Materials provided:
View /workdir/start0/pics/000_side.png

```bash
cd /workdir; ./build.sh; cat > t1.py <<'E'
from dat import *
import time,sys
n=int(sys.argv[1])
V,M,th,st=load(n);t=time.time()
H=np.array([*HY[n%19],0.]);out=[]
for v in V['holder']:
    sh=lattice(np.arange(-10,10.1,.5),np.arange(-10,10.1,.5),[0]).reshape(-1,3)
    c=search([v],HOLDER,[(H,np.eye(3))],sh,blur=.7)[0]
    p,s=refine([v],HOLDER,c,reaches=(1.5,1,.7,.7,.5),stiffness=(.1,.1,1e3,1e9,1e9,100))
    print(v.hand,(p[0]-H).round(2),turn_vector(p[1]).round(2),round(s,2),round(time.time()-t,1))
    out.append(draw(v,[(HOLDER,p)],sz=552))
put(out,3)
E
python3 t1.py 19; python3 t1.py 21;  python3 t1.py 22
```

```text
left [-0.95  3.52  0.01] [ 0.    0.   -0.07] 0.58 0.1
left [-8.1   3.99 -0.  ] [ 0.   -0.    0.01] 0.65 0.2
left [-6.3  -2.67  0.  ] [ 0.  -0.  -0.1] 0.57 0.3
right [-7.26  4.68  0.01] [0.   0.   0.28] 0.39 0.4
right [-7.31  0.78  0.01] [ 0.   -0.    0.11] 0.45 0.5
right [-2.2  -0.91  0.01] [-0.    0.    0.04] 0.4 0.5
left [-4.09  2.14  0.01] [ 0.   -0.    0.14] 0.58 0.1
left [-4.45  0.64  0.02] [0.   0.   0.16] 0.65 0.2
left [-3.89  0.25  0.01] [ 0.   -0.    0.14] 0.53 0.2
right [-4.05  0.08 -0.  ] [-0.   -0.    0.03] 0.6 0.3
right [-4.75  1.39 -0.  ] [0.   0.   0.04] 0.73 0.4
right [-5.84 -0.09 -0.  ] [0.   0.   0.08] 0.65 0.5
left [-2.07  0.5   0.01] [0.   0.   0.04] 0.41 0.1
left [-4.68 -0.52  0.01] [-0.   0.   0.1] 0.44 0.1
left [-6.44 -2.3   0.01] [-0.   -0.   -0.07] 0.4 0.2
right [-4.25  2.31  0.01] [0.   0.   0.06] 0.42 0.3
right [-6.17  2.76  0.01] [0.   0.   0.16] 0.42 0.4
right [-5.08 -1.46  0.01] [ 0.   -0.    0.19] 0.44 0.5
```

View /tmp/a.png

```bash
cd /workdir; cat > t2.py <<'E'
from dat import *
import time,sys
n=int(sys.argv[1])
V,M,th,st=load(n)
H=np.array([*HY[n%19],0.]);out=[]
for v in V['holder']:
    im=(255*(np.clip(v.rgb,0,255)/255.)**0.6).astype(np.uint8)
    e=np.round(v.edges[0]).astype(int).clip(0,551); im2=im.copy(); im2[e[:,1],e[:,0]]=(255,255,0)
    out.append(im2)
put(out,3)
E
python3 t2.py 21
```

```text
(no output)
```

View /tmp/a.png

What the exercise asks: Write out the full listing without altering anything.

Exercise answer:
View /workdir/start0/pics/000_side.png

```bash
cd /workdir; ./build.sh; cat > t1.py <<'E'
from dat import *
import time,sys
n=int(sys.argv[1])
V,M,th,st=load(n);t=time.time()
H=np.array([*HY[n%19],0.]);out=[]
for v in V['holder']:
    sh=lattice(np.arange(-10,10.1,.5),np.arange(-10,10.1,.5),[0]).reshape(-1,3)
    c=search([v],HOLDER,[(H,np.eye(3))],sh,blur=.7)[0]
    p,s=refine([v],HOLDER,c,reaches=(1.5,1,.7,.7,.5),stiffness=(.1,.1,1e3,1e9,1e9,100))
    print(v.hand,(p[0]-H).round(2),turn_vector(p[1]).round(2),round(s,2),round(time.time()-t,1))
    out.append(draw(v,[(HOLDER,p)],sz=552))
put(out,3)
E
python3 t1.py 19; python3 t1.py 21;  python3 t1.py 22
```

```text
left [-0.95  3.52  0.01] [ 0.    0.   -0.07] 0.58 0.1
left [-8.1   3.99 -0.  ] [ 0.   -0.    0.01] 0.65 0.2
left [-6.3  -2.67  0.  ] [ 0.  -0.  -0.1] 0.57 0.3
right [-7.26  4.68  0.01] [0.   0.   0.28] 0.39 0.4
right [-7.31  0.78  0.01] [ 0.   -0.    0.11] 0.45 0.5
right [-2.2  -0.91  0.01] [-0.    0.    0.04] 0.4 0.5
left [-4.09  2.14  0.01] [ 0.   -0.    0.14] 0.58 0.1
left [-4.45  0.64  0.02] [0.   0.   0.16] 0.65 0.2
left [-3.89  0.25  0.01] [ 0.   -0.    0.14] 0.53 0.2
right [-4.05  0.08 -0.  ] [-0.   -0.    0.03] 0.6 0.3
right [-4.75  1.39 -0.  ] [0.   0.   0.04] 0.73 0.4
right [-5.84 -0.09 -0.  ] [0.   0.   0.08] 0.65 0.5
left [-2.07  0.5   0.01] [0.   0.   0.04] 0.41 0.1
left [-4.68 -0.52  0.01] [-0.   0.   0.1] 0.44 0.1
left [-6.44 -2.3   0.01] [-0.   -0.   -0.07] 0.4 0.2
right [-4.25  2.31  0.01] [0.   0.   0.06] 0.42 0.3
right [-6.17  2.76  0.01] [0.   0.   0.16] 0.42 0.4
right [-5.08 -1.46  0.01] [ 0.   -0.    0.19] 0.44 0.5
```

View /tmp/a.png

```bash
cd /workdir; cat > t2.py <<'E'
from dat import *
import time,sys
n=int(sys.argv[1])
V,M,th,st=load(n)
H=np.array([*HY[n%19],0.]);out=[]
for v in V['holder']:
    im=(255*(np.clip(v.rgb,0,255)/255.)**0.6).astype(np.uint8)
    e=np.round(v.edges[0]).astype(int).clip(0,551); im2=im.copy(); im2[e[:,1],e[:,0]]=(255,255,0)
    out.append(im2)
put(out,3)
E
python3 t2.py 21
```

```text
(no output)
```

View /tmp/a.png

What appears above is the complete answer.